Удивляло другое, чему объяснения не было, а именно: невластность, несвобода Андрея над происходящим. Раньше Андрей не верил, что так может быть, полагал духовное смятение категорией литературно-философской, несовместимой со свободой, которой он пользовался. Из всей гаммы просвещённых страданий лишь одиночество признавал Андрей. От него было не уйти. Каждый раз, одерживая в жизни победу, Андрей ощущал призрачность победы, потому что не с кем было поделиться радостью. «Может, и победа не победа, если не с кем поделиться радостью?» — иногда даже думал Андрей. Но одиночество было непременным условием свободы. Оно, казалось, проникло в кровь, напоминало о себе, когда вздумается: приступами меланхолии, каким-то нехорошим покалыванием в области сердца. Андрей выбрал одиночество, но нынешнюю невластность, несвободу он не выбирал! «Мне ничего не надо! — убеждал Андрей неизвестно кого. — Мне хорошо такому, каков я есть! Одинокому, бездеятельному, опустошённому! Зачем же… Зачем?»
Андрей мучительно вспоминал, когда в последний раз что-то слышал об Анюте. От кого? Естественно, от Володи Захарова. Кажется, Анюта замужем за подполковником, живут в Забайкалье, что ли? Двое детей… Или трое? Да, но… какое это теперь имеет значение? А… что куртка? Куртка… Последний раз Андрей видел куртку на ласковом старике стороже лет десять назад. Обезьянью шкуру напоминала тогда куртка. Андрей попытался вспомнить, какая она была новая, и… не вспомнил! А ведь ещё недавно помнил, в пальцах жила волшебная её мягкость… «Почему? — удивился Андрей. — Почему это я вдруг забыл, какая она была новая, а помню лишь… безобразно износившуюся? Обезьянью шкуру! Зачем старик её донашивал? Неужели он издевался надо мной, когда ходил а этой куртке по саду? Он… издевался? Он знал, что когда-нибудь я вспомню его… и куртку… Но почему — вместе? Что за бред?» Андрей вспомнил; ласковый сторож несколько лет как умер. Легко, безболезненно. Умер на скамейке под вишней, быть может, в этой изношенной куртке, положив рядом с собой на скамейку кривые садовые ножницы…

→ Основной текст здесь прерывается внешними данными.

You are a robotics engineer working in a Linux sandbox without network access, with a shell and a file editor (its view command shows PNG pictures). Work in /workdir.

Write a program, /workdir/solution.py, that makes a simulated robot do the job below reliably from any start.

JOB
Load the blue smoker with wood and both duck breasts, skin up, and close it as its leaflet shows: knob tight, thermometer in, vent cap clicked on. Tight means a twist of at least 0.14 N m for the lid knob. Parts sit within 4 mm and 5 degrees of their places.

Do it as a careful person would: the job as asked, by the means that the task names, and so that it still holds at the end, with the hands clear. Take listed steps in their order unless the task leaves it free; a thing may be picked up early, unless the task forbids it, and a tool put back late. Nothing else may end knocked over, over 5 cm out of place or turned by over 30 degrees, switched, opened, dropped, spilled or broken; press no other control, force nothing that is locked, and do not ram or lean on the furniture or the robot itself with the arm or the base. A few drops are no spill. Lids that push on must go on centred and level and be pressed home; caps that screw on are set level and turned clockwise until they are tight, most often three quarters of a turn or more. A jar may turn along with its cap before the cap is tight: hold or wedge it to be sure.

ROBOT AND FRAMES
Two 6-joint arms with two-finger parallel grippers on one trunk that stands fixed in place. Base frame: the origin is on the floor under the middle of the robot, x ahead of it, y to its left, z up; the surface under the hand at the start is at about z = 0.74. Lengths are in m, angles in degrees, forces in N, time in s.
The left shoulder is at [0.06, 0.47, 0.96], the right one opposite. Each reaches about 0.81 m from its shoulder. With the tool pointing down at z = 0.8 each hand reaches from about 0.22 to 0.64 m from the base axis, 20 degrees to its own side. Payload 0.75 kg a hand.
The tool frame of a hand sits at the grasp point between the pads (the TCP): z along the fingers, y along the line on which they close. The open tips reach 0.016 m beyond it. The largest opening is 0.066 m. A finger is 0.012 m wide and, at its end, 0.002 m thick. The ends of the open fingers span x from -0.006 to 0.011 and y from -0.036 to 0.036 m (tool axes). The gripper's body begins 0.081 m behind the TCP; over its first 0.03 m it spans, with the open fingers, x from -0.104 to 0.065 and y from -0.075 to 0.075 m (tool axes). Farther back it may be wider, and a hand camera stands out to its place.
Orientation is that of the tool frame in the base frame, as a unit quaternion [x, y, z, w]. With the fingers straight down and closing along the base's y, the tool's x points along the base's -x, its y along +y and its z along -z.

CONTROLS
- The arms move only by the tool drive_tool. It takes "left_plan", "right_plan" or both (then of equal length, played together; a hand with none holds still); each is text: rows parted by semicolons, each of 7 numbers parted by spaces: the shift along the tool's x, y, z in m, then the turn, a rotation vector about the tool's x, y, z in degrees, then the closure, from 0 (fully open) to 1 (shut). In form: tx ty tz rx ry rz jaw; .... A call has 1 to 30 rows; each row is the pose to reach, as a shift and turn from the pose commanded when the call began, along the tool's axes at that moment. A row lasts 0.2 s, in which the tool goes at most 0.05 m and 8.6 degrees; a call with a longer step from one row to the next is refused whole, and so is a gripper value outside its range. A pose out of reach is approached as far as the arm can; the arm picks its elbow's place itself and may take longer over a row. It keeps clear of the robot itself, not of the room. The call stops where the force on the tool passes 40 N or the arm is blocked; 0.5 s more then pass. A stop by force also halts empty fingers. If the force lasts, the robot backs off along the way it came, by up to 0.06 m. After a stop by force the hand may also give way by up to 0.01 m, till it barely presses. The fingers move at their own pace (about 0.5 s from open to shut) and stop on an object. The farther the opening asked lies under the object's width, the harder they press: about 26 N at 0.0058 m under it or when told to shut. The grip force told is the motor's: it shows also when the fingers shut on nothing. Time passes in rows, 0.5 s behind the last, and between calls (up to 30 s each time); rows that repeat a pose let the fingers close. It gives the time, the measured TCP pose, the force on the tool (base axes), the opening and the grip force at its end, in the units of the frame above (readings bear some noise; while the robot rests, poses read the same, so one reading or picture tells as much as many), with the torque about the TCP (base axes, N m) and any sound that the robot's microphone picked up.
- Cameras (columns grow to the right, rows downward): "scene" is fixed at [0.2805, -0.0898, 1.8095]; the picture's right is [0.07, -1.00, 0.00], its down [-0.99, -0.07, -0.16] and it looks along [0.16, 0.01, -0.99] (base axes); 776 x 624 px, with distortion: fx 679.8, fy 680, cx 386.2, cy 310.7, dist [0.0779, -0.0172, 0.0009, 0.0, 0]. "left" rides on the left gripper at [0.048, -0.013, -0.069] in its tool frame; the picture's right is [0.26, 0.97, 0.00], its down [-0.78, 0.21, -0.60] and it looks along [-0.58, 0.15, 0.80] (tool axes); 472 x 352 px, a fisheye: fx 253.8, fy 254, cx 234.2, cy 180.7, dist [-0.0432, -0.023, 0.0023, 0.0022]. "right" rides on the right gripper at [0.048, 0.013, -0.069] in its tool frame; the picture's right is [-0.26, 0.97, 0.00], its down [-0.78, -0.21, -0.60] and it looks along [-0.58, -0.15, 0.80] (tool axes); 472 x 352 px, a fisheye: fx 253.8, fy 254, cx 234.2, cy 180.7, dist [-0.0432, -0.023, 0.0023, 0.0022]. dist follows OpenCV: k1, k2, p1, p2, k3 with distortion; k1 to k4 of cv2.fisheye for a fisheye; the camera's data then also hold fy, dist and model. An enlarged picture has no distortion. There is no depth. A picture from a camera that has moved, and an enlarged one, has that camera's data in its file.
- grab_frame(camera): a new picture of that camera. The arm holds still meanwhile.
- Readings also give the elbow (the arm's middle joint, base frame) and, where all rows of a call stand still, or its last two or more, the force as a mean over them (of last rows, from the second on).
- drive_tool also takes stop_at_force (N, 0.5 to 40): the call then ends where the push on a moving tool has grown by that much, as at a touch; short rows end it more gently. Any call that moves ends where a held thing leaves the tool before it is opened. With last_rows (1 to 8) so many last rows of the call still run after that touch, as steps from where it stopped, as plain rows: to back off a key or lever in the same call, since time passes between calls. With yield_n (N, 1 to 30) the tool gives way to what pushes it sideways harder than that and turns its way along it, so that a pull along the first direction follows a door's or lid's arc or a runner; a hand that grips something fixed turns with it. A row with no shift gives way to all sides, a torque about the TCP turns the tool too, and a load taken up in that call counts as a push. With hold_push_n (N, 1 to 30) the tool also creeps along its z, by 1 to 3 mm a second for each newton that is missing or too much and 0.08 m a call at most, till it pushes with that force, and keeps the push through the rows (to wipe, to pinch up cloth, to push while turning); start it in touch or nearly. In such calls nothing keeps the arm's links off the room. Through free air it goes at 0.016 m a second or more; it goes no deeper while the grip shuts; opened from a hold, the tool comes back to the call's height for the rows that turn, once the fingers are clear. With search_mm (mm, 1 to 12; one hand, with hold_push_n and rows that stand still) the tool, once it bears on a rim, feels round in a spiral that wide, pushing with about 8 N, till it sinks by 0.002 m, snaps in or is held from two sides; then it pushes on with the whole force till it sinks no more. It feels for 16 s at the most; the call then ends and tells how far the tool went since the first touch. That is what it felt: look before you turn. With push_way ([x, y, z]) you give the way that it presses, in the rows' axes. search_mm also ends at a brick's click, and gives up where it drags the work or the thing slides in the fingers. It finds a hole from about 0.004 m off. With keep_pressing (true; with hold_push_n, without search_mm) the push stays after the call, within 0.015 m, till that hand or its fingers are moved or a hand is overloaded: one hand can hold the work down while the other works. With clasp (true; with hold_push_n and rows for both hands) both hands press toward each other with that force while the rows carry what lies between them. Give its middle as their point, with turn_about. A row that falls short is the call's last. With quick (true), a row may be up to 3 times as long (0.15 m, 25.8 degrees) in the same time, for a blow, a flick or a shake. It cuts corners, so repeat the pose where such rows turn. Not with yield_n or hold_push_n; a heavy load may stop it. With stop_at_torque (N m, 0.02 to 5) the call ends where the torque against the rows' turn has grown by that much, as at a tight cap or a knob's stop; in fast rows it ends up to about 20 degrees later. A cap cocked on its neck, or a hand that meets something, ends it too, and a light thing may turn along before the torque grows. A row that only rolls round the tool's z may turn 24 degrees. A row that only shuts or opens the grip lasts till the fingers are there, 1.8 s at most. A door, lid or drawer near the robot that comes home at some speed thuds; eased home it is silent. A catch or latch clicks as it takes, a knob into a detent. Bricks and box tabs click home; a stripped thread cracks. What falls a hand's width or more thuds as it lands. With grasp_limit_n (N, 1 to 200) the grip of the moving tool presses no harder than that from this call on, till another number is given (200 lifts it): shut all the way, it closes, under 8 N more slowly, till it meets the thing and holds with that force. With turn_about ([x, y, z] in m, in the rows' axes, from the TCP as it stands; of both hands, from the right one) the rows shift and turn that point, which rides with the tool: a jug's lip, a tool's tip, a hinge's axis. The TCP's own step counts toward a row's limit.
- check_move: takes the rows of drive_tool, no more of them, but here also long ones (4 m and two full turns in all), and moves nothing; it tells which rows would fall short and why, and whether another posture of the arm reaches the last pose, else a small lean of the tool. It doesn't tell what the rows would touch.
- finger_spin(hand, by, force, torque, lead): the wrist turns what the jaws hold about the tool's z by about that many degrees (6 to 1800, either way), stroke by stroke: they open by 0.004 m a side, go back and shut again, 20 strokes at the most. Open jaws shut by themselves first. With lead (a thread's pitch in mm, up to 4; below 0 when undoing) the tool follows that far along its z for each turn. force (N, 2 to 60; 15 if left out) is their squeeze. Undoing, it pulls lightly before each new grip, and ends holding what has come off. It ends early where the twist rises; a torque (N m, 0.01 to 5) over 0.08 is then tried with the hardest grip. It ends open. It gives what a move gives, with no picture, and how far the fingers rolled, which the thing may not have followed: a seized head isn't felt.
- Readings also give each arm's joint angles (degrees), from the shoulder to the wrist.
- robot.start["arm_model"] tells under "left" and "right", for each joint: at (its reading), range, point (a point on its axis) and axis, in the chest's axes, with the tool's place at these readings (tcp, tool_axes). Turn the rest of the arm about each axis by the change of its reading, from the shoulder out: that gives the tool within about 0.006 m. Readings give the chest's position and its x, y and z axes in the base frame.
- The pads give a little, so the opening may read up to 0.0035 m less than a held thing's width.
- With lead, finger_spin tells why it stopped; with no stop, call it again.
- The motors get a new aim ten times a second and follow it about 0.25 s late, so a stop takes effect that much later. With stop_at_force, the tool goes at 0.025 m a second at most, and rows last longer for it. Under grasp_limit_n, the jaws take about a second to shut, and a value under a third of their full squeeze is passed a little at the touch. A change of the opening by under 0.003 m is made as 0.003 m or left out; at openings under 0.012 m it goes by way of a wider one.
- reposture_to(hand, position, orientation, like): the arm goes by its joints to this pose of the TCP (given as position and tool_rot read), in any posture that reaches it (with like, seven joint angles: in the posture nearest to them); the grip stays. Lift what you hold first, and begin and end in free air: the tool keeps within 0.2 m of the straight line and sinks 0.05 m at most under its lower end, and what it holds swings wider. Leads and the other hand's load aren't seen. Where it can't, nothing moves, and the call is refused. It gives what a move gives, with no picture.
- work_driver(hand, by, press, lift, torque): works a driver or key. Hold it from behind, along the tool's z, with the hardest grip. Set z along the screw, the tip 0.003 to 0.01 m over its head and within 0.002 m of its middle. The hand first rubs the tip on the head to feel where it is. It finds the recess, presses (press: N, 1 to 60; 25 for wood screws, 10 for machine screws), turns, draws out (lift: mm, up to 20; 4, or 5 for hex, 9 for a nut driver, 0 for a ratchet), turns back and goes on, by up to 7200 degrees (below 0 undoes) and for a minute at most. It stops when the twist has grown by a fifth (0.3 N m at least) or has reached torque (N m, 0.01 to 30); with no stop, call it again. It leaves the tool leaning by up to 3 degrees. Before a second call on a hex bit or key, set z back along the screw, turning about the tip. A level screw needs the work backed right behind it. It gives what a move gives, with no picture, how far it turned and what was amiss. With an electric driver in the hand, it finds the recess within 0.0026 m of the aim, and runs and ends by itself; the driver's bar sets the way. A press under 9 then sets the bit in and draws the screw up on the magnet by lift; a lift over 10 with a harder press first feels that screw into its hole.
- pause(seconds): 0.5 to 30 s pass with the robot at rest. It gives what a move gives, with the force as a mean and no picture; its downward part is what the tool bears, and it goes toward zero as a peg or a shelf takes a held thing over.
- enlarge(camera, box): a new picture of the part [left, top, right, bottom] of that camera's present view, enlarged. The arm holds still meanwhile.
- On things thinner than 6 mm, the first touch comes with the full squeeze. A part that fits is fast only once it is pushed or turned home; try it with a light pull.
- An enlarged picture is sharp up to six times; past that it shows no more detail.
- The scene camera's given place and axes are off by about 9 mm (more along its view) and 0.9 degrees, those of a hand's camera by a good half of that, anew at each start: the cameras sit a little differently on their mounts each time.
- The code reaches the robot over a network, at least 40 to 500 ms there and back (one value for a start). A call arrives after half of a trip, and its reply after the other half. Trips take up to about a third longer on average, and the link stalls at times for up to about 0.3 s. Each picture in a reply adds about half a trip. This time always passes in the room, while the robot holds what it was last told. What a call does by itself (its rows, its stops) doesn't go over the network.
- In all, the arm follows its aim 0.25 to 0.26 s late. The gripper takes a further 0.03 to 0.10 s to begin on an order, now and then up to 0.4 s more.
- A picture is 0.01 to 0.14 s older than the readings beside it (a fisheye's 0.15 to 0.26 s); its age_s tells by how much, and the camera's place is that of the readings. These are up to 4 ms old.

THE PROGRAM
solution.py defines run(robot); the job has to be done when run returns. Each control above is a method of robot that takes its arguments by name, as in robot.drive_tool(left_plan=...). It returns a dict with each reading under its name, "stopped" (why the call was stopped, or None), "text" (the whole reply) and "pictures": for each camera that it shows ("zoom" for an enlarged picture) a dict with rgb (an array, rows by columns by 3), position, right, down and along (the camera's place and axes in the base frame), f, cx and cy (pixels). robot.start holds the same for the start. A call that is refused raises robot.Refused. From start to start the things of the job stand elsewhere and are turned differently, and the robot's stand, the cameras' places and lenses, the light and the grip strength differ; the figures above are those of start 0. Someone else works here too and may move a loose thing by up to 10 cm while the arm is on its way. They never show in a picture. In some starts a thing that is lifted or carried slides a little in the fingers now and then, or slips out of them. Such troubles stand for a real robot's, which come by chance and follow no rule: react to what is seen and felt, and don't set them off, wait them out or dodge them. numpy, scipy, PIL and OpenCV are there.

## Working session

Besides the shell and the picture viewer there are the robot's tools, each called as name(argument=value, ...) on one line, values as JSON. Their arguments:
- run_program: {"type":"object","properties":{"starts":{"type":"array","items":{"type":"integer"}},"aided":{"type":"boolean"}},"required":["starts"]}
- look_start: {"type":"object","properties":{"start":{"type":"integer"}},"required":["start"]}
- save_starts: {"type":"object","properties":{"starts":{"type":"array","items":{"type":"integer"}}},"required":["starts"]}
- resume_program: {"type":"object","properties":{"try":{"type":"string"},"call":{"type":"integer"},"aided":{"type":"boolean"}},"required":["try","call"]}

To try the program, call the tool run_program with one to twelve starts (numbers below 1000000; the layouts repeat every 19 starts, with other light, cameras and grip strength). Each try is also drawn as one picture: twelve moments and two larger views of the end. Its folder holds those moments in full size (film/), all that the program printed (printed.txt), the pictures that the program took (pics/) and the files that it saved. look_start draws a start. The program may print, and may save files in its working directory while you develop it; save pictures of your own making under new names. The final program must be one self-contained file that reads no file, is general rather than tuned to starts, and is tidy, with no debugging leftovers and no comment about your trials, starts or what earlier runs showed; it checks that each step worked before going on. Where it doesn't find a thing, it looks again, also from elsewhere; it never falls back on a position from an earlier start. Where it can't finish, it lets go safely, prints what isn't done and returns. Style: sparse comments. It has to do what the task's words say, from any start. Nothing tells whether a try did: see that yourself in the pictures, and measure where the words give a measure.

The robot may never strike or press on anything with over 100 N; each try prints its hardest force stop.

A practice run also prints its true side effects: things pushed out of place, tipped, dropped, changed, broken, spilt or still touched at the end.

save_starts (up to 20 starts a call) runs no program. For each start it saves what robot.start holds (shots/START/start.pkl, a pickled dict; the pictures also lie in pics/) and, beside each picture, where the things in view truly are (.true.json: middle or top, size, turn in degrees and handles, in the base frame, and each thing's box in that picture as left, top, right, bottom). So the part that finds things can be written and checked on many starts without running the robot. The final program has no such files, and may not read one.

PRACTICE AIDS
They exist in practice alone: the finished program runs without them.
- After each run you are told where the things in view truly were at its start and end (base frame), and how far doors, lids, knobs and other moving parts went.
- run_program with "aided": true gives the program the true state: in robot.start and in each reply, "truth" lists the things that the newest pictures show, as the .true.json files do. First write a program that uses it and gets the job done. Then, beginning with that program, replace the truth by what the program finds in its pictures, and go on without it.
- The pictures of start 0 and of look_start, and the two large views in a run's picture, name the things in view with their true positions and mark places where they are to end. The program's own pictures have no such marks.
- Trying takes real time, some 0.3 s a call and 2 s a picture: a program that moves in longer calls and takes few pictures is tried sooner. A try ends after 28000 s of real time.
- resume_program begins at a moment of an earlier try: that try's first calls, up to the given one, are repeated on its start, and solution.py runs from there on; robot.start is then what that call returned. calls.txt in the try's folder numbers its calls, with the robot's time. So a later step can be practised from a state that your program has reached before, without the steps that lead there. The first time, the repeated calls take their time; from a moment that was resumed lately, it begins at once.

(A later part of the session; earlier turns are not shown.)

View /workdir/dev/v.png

«Я схожу с ума! — подумал Андрей. Ему вдруг показалось, всё движется, словно он стоит на берегу реки. — Что это? Опять река? Куда она несётся?» …Грач Бисмарк кружил над рекой, невпопад выкрикивая все известные ему пятьдесят слов. На берегу стоял несостоявшийся архитектор Володя Захаров с рюкзаком за плечами… Из рюкзака смешно тянул шею гусь Петька. Когда учились на первом курсе, Володя отвёз Петьку на один из знаменитых Воронцовских прудов под Москвой и там оставил, недоуменно шлёпающего рыжими лапами по мутной воде. Когда Володя стал быстро уходить прочь, Петька попытался было зашлёпать за ним, закричал что-то на своём гусином языке, но Володя не обернулся, и Петька спрятал в страхе голову под крыло.
— Зачем отвёз Петьку? — спросил тогда Андрей.
— Представляешь, — ответил Володя, — Петька всё время щиплет клювом мои чертежи. Прямо какой-то недруг архитектуры! Не хочет, что ли, чтобы я учился на архитектора. А если честно… — Утренняя лесная прохлада тоскливо и затравленно мелькнула в Володиных глазах: — Звери, птицы… С ними надо быть всё время. Даже когда не с ними, всё равно думай о них! Они чувствуют. И если их… предаёшь, тоже чувствуют: или убегают от тебя, или, если сильно любят, то умирают. Пусть уж лучше Петька живёт на воле. И вообще я не хочу больше об этом говорить!
«Как всё сейчас было бы просто, — размышлял Андрей, — окажись Володя совершенно бездарен, а я исключительно талантлив. Или наоборот. Так нет же! Оба оказались в общем-то… середняками. Да, не вышло из нас гениев, хотя кое-что и было дано, Володе, пожалуй, даже пощедрее, потому что он рискнул пойти нехоженой тропой. Во всяком случае, было время, мы с ним работали не хуже других…» Андрей вспоминал, как они начинали. Он как-то сразу оказался силён в традиционном, считался мастером формы, товарищи часто просили его помочь, и он помогал: доводил их грубоватые проекты до возможного предела изящества. Потом его заинтересовал новейший город как архитектурная проблема. Потом проблема жилища в современной архитектуре. Андрей понял: чем необъятнее и шире вопрос, тем легче внутри него существовать, тем меньше нужно для этого напряжения. Последнее время он занимался только теорией и историей архитектуры. У Володи всё сложилось по-другому. Он неожиданно обратился к редкой теме — к ландшафтным садам. Но… не хватило воли, не хватило терпения, а потом ещё — водочка. Андрей вспоминал его взволнованные речи о Руссо, который, по словам Володи, черпал силу духа в том, что верил в неизменно блаженное состояние природы. Володя утверждал, что основное в ландшафтном искусстве — суметь смоделировать это блаженное состояние, поскольку главная задача сада — умиротворить, успокоить человеческую душу.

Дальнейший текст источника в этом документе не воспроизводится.